Frischbier H J, Wenn K
Geburtshilfe Frauenheilkd. 1985 Jul;45(7):494-6. doi: 10.1055/s-2008-1036359.
Between 1965 and 1979 vulvectomy was performed in 41 patients because of histologically demonstrated local recurrence of a vulval carcinoma after electron beam therapy. Of the patients thus treated, 36.6% survived more than 3 years and 19.5% more than 5 years. An analysis of this group of patients shows that only recurrences less than 3 cm in size have a good prognosis with secondary vulvectomy.
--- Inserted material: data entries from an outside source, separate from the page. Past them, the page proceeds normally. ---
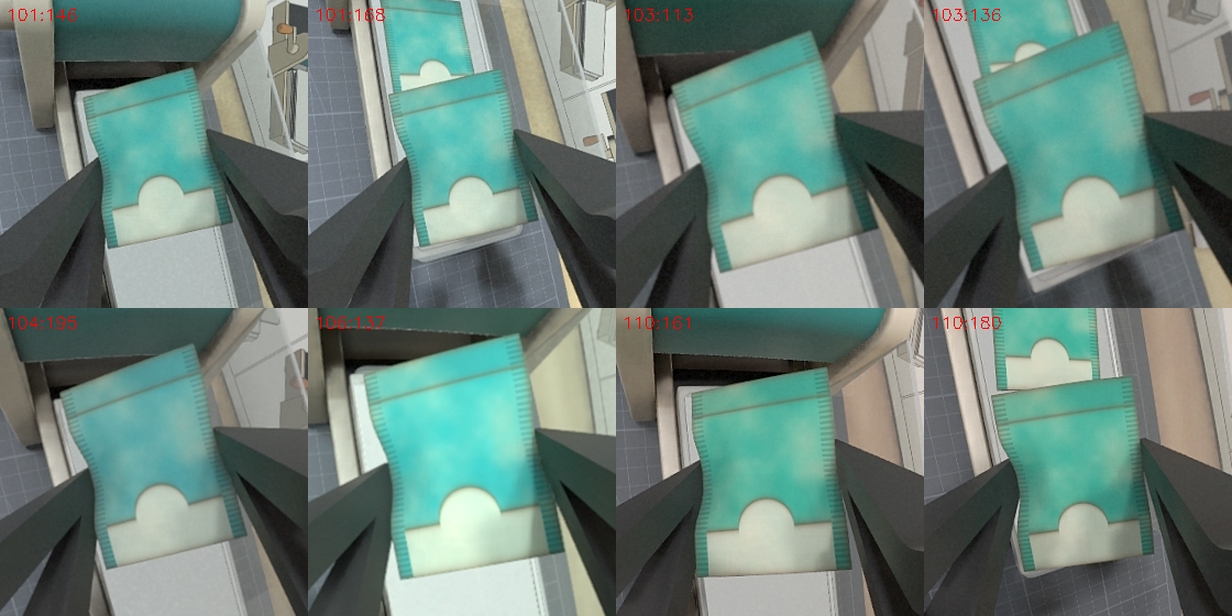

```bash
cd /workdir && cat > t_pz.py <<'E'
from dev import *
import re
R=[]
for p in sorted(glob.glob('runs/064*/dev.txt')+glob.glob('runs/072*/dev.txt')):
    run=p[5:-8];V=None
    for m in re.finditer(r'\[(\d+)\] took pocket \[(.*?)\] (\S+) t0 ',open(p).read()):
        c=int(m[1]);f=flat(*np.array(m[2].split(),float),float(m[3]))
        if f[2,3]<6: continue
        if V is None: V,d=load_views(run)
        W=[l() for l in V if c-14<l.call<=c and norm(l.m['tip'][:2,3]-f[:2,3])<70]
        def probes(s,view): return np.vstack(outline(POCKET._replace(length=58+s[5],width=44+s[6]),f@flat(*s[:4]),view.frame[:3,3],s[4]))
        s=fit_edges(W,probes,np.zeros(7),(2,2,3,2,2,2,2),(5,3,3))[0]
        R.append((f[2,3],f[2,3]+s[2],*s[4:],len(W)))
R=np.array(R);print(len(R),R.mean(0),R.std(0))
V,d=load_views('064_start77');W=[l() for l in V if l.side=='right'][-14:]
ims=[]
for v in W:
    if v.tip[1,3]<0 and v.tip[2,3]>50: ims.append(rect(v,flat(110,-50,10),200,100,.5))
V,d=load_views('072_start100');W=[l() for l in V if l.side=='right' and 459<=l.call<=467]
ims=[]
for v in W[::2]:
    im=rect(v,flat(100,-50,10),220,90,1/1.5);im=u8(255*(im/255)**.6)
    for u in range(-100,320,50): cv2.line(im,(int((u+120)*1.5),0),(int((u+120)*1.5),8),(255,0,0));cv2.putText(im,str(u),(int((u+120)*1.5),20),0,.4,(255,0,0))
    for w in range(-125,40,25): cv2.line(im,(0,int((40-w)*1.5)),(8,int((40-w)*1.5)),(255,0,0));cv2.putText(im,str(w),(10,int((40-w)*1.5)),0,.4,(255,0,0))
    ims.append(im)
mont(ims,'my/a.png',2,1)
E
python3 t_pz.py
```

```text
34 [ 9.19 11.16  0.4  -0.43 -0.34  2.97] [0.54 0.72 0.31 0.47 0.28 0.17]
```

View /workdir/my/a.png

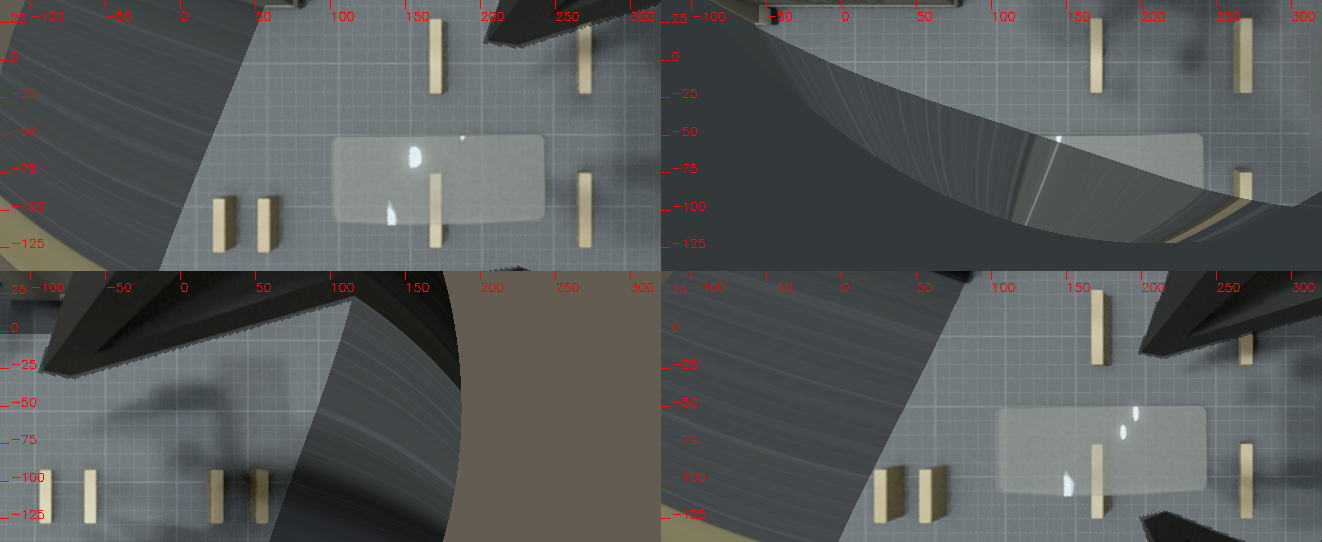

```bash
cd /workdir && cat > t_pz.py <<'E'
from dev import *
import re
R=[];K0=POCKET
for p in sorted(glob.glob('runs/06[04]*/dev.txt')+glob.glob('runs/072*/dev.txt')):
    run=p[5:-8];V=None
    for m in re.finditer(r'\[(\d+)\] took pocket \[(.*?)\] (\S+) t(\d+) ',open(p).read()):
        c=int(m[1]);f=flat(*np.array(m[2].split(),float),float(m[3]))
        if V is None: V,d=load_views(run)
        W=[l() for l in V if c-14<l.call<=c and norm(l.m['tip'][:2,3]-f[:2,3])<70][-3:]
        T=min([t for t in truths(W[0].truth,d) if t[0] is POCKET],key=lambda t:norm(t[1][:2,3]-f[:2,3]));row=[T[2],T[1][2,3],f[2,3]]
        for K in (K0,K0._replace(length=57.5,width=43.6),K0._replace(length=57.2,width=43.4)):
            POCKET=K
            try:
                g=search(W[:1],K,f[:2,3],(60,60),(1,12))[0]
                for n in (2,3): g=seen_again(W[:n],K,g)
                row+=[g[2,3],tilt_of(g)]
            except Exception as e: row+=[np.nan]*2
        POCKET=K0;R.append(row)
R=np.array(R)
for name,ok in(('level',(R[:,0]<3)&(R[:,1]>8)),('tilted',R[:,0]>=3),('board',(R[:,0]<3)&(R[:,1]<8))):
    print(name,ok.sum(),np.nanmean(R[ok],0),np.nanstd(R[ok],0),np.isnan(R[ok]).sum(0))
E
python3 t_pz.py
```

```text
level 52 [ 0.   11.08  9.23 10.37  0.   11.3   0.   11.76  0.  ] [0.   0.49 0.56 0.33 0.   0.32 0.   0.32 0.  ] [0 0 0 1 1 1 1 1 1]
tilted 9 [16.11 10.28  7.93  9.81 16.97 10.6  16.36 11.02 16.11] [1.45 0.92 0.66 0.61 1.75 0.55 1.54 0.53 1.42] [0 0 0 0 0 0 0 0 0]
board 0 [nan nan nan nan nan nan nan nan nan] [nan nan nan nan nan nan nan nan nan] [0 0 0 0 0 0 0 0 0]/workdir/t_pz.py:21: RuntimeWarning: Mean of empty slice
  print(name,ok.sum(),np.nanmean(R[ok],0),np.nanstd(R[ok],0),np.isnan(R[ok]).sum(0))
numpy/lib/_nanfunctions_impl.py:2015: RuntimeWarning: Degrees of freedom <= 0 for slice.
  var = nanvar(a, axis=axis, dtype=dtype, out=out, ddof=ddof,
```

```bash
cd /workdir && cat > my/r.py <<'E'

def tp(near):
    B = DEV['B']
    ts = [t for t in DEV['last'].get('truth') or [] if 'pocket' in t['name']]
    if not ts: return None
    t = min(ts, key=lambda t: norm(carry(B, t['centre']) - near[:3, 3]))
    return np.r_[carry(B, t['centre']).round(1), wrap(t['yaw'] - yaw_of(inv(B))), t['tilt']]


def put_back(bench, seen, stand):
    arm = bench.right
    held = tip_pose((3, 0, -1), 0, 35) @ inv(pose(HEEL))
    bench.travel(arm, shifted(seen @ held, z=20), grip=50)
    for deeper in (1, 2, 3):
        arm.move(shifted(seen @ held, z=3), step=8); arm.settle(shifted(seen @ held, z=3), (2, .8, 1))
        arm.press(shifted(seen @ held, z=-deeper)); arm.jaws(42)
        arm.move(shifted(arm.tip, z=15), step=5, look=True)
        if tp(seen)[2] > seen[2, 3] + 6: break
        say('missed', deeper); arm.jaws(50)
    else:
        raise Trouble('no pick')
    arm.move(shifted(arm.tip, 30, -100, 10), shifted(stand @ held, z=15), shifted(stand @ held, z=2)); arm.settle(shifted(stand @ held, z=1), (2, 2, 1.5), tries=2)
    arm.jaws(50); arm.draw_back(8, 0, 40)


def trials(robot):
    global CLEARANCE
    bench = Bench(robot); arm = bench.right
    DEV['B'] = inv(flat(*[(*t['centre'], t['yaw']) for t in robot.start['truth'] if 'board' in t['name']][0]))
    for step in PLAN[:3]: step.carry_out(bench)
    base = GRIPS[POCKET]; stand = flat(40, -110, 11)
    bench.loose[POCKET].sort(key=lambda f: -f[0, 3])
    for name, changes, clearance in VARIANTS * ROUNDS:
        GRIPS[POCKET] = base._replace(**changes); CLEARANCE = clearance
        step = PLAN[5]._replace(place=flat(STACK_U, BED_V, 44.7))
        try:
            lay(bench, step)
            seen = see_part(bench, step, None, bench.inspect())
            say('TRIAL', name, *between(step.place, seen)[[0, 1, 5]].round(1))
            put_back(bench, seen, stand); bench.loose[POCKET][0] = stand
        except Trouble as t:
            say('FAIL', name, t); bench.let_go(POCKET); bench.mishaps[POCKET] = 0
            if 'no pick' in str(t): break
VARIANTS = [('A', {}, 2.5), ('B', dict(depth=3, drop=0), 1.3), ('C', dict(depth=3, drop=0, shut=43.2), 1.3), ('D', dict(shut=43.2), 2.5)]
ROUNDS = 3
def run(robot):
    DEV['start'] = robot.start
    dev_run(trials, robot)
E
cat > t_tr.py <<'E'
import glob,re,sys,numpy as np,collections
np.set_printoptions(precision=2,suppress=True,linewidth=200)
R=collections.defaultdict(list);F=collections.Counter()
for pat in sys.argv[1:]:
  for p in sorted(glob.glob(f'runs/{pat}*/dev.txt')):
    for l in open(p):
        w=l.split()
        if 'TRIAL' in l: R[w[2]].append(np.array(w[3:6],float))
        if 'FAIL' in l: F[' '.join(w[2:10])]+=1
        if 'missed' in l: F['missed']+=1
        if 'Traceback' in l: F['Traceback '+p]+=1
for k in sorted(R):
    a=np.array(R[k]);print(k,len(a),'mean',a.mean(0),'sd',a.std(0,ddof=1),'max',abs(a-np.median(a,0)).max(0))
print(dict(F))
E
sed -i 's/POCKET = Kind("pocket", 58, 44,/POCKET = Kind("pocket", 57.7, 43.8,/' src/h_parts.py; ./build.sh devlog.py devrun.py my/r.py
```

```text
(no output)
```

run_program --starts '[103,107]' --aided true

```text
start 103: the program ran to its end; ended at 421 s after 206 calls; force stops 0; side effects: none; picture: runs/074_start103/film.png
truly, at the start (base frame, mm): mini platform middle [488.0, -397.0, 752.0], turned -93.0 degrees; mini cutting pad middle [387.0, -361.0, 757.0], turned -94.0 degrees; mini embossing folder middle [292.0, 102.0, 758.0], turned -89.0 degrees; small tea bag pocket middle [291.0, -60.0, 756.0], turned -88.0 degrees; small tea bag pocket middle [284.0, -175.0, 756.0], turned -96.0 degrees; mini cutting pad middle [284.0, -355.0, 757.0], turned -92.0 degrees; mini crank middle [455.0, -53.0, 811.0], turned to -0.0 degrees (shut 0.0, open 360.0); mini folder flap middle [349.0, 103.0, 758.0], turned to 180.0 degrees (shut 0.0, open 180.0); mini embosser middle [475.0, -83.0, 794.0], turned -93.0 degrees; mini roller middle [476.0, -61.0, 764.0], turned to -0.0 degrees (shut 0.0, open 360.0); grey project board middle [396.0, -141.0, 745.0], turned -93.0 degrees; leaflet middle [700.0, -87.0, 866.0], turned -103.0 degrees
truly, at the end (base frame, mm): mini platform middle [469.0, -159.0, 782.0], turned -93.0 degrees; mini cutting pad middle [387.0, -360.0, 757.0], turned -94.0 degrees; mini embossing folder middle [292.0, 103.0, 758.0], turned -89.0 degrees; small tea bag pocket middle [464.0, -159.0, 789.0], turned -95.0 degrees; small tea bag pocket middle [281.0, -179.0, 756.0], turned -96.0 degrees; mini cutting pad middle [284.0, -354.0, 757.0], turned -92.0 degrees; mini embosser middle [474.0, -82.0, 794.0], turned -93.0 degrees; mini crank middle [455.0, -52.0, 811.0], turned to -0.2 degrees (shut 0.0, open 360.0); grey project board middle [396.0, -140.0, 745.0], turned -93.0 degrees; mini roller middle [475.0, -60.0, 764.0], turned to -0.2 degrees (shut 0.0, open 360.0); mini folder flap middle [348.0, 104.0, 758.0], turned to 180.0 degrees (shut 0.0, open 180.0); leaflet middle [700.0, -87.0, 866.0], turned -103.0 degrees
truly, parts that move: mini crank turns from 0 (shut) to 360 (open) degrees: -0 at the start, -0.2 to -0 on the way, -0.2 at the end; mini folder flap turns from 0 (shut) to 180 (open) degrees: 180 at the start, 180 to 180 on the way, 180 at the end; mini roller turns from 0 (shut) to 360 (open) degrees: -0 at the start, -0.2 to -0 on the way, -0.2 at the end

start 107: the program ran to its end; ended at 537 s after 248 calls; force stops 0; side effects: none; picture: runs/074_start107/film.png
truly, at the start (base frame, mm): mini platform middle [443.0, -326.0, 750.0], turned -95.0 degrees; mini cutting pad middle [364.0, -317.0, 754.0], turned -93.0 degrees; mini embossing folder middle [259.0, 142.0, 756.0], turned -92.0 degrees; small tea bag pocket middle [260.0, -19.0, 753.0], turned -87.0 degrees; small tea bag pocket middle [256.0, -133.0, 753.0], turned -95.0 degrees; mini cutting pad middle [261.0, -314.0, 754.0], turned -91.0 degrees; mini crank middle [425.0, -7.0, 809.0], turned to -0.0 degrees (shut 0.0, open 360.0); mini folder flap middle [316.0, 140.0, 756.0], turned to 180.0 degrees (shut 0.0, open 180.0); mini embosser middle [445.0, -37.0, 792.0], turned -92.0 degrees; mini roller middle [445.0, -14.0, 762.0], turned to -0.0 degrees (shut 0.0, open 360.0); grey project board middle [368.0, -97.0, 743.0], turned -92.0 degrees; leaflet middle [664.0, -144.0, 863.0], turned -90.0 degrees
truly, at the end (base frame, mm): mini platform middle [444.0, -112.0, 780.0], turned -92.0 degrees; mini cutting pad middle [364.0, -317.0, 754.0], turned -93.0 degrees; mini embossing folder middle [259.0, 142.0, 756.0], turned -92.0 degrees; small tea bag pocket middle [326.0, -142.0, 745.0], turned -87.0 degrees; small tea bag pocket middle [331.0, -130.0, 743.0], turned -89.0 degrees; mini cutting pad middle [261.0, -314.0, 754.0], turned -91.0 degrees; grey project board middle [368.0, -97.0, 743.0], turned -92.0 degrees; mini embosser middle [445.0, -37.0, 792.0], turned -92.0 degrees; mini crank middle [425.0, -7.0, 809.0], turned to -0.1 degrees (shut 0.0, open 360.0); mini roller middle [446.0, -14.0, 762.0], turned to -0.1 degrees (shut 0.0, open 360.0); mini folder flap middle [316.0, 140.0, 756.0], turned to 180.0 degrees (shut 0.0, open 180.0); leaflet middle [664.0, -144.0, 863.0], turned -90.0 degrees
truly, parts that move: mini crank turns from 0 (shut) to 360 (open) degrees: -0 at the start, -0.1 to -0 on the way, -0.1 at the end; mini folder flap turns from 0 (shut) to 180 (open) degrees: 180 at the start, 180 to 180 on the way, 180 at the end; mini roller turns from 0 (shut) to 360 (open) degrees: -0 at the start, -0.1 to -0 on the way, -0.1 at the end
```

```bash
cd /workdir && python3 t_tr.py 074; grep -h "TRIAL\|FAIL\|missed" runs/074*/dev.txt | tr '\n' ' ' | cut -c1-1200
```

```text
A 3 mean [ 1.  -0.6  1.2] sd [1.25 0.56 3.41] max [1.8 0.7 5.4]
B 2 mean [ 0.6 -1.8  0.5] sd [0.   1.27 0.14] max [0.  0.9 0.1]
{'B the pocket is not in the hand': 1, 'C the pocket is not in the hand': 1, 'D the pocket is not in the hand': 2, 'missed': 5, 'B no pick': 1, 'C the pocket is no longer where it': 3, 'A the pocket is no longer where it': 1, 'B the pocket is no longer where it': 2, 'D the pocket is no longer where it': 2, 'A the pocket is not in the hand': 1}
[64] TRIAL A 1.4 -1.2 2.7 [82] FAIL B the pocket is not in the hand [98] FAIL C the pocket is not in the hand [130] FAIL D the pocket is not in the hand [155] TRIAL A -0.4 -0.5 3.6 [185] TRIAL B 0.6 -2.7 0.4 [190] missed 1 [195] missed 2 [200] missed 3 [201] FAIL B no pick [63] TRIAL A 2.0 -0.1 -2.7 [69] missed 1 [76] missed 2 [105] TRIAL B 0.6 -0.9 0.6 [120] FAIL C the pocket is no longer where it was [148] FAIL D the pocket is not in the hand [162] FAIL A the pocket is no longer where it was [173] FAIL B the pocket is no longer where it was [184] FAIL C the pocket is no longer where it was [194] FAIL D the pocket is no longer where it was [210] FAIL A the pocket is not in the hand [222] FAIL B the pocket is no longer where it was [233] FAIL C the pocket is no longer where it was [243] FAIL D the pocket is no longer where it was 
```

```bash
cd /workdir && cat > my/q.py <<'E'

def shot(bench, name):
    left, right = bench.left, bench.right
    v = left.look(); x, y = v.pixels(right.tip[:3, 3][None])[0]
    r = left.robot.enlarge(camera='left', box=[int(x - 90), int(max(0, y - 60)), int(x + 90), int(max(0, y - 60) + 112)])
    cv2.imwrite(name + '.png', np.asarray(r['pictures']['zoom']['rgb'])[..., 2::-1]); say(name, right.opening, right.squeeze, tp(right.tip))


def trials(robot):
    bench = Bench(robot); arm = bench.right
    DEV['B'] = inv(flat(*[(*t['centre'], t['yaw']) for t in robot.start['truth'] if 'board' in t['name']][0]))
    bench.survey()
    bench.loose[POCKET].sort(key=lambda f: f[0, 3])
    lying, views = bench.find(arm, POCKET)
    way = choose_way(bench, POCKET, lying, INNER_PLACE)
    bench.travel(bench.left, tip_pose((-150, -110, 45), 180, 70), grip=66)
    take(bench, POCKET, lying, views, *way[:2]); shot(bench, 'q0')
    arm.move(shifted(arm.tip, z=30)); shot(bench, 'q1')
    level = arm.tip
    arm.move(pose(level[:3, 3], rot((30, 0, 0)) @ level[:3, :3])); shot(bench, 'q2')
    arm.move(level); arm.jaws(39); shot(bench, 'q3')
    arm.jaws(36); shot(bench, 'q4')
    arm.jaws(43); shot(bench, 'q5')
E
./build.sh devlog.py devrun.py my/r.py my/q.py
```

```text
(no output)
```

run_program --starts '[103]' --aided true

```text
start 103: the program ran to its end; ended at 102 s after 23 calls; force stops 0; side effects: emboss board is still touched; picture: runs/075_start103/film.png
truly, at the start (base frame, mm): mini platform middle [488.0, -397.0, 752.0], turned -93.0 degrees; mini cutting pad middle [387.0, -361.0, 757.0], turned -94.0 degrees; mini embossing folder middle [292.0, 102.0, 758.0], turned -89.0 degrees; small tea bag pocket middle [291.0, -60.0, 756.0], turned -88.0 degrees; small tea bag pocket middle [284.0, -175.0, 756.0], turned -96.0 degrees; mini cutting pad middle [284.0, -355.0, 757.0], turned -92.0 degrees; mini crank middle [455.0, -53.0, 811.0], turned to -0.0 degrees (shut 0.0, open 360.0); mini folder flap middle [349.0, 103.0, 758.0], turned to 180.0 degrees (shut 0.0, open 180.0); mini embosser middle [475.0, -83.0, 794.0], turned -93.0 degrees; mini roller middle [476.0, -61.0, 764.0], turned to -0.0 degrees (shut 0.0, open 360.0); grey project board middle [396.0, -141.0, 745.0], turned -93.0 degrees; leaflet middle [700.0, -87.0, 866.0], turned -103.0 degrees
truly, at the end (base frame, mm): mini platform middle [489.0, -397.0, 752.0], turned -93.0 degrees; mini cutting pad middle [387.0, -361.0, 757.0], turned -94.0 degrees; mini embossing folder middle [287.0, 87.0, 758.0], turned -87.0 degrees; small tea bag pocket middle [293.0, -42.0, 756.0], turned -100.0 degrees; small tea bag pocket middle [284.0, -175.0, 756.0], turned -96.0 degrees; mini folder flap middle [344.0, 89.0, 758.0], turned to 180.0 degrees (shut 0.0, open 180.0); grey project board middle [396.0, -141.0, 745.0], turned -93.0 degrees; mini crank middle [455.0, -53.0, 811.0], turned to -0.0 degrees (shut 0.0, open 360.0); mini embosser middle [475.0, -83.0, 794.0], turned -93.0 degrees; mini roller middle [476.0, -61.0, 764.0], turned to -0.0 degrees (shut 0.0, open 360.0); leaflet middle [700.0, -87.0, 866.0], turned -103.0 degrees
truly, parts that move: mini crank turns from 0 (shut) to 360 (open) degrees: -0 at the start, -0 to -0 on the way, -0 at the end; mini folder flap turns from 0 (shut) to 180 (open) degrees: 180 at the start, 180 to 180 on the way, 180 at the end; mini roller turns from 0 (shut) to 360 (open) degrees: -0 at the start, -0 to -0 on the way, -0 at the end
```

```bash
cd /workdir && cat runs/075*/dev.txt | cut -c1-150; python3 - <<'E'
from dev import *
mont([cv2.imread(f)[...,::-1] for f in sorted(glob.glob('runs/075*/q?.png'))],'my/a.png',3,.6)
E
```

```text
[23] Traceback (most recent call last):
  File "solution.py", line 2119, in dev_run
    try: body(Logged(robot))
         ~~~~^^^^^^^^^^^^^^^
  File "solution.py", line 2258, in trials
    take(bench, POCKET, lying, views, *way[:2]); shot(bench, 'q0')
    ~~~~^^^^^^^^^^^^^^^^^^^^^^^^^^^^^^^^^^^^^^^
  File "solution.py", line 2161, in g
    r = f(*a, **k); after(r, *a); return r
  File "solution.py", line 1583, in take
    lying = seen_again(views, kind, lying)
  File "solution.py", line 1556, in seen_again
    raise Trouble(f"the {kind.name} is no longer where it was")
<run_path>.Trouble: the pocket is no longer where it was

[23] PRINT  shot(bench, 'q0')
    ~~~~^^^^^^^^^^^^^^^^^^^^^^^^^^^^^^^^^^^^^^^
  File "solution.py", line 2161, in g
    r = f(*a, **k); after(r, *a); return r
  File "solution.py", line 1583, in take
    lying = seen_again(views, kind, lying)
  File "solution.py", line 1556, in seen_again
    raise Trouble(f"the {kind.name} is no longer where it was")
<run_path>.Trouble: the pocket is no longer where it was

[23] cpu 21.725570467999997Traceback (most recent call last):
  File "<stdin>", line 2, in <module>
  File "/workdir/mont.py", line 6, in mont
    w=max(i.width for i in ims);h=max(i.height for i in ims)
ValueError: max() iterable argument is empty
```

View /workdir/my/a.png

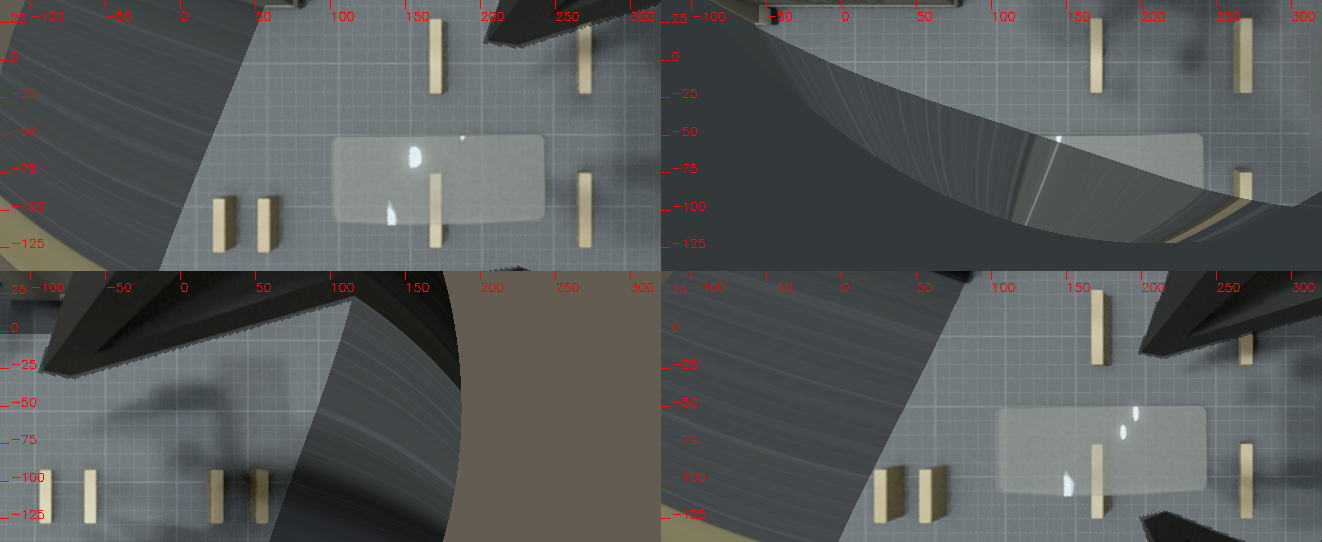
However, even with a more severe local condition, a secondary vulvectomy is justified as a palliative. Previous electron beam therapy does not represent an absolute contraindication to surgery, even though there may only be secondary healing in almost all cases.
1965年至1979年间,41例患者因组织学证实外阴癌在电子束治疗后局部复发而接受了外阴切除术。在接受如此治疗的患者中,36.6%存活超过3年,19.5%存活超过5年。对这组患者的分析表明,只有直径小于3 cm的复发病例经二次外阴切除术后预后良好。然而,即使局部病情更严重,二次外阴切除术作为一种姑息性手术也是合理的。既往的电子束治疗并非手术的绝对禁忌证,尽管几乎所有病例术后可能仅有二期愈合。